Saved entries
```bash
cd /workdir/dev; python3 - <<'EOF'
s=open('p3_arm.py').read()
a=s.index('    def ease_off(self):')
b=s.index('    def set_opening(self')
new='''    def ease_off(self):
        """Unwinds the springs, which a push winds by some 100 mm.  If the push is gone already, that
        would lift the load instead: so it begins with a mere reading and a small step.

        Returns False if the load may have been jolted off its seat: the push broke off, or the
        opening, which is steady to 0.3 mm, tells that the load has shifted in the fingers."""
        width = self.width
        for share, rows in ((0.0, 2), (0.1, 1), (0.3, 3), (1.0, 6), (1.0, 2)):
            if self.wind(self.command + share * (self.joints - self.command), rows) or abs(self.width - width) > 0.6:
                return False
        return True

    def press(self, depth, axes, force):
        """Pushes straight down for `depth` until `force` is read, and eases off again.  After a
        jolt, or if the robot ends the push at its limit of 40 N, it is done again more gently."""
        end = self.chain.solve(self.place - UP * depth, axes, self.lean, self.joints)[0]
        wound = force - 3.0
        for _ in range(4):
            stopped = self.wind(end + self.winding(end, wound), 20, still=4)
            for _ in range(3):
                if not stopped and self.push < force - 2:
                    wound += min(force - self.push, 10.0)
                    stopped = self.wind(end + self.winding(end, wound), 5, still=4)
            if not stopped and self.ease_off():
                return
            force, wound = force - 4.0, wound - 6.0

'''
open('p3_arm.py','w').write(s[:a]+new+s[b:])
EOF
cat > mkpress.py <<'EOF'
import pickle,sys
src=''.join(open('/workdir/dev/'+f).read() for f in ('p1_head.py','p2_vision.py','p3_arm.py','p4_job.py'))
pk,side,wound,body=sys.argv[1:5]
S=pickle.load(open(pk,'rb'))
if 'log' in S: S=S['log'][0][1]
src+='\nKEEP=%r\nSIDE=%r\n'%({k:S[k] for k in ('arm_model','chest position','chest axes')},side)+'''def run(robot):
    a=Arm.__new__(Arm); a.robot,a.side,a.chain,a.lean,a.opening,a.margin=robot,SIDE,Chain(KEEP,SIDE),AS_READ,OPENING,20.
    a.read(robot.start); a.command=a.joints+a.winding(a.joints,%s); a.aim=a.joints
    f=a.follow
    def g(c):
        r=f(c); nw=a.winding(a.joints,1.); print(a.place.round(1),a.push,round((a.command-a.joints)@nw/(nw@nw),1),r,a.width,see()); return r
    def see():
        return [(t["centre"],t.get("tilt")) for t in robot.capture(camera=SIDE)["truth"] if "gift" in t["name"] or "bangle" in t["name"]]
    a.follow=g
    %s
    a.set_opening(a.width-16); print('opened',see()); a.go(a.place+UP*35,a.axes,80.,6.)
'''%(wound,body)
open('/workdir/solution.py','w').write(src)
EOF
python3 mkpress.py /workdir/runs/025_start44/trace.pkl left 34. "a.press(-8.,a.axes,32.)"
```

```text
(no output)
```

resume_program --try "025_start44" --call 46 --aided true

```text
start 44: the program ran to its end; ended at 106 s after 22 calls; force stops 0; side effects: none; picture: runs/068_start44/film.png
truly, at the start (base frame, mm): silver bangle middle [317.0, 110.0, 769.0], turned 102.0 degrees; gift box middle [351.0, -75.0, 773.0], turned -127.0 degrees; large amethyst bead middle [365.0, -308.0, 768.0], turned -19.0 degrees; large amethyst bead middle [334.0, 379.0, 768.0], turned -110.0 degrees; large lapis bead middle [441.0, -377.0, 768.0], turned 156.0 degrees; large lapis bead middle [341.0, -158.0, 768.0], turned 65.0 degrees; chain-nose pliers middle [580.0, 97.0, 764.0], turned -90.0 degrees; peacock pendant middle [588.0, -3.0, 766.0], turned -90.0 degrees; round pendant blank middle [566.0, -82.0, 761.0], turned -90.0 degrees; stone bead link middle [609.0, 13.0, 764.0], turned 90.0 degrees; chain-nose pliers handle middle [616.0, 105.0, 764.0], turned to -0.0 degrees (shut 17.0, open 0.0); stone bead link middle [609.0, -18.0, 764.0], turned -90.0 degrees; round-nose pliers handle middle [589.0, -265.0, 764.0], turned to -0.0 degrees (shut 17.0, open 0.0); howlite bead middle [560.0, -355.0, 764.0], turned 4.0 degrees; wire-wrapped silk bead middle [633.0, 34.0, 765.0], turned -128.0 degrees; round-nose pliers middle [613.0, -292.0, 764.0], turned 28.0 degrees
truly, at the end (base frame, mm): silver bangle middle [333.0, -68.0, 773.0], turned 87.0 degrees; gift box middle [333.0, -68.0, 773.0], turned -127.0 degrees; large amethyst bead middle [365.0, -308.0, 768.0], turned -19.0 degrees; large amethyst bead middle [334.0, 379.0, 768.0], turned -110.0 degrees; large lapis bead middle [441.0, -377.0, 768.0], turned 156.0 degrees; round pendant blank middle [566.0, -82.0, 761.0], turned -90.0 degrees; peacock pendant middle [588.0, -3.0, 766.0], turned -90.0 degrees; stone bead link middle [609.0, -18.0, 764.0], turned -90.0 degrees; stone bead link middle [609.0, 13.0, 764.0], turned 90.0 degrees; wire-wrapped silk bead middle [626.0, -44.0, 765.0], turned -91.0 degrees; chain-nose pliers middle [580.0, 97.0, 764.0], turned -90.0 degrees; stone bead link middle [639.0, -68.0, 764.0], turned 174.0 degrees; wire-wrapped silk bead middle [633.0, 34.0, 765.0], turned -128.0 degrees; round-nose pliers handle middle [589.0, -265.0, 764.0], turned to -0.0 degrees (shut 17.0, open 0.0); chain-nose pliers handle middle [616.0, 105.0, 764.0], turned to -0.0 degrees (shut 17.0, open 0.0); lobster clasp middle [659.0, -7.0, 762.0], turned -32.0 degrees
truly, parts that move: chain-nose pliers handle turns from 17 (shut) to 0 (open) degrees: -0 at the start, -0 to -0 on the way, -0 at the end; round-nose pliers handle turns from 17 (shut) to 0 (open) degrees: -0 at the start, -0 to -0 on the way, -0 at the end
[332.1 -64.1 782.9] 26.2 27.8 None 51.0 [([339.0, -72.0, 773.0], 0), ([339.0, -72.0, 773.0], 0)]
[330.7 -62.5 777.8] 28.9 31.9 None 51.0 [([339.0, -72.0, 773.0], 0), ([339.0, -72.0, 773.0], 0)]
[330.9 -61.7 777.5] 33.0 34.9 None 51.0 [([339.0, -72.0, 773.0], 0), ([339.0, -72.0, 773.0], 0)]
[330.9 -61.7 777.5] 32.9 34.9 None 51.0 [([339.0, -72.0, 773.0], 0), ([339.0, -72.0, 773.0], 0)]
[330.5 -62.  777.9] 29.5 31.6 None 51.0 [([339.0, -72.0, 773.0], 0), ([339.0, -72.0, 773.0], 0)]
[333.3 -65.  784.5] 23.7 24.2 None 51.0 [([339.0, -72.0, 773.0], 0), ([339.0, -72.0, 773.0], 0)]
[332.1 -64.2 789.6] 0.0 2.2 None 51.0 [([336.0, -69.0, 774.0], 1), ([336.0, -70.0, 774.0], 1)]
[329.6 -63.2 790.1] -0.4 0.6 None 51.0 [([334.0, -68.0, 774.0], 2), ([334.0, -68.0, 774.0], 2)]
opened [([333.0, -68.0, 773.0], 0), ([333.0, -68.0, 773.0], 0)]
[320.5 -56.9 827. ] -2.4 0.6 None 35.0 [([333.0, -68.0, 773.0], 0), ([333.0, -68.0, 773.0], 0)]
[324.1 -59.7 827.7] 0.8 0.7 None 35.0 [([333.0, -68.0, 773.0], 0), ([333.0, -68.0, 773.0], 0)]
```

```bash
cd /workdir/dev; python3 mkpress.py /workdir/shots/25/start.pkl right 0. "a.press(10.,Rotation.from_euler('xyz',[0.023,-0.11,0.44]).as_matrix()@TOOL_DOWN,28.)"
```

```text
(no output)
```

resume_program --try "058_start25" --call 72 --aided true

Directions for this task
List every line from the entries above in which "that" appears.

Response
        """Unwinds the springs, which a push winds by some 100 mm.  If the push is gone already, that
        opening, which is steady to 0.3 mm, tells that the load has shifted in the fingers."""
truly, parts that move: chain-nose pliers handle turns from 17 (shut) to 0 (open) degrees: -0 at the start, -0 to -0 on the way, -0 at the end; round-nose pliers handle turns from 17 (shut) to 0 (open) degrees: -0 at the start, -0 to -0 on the way, -0 at the end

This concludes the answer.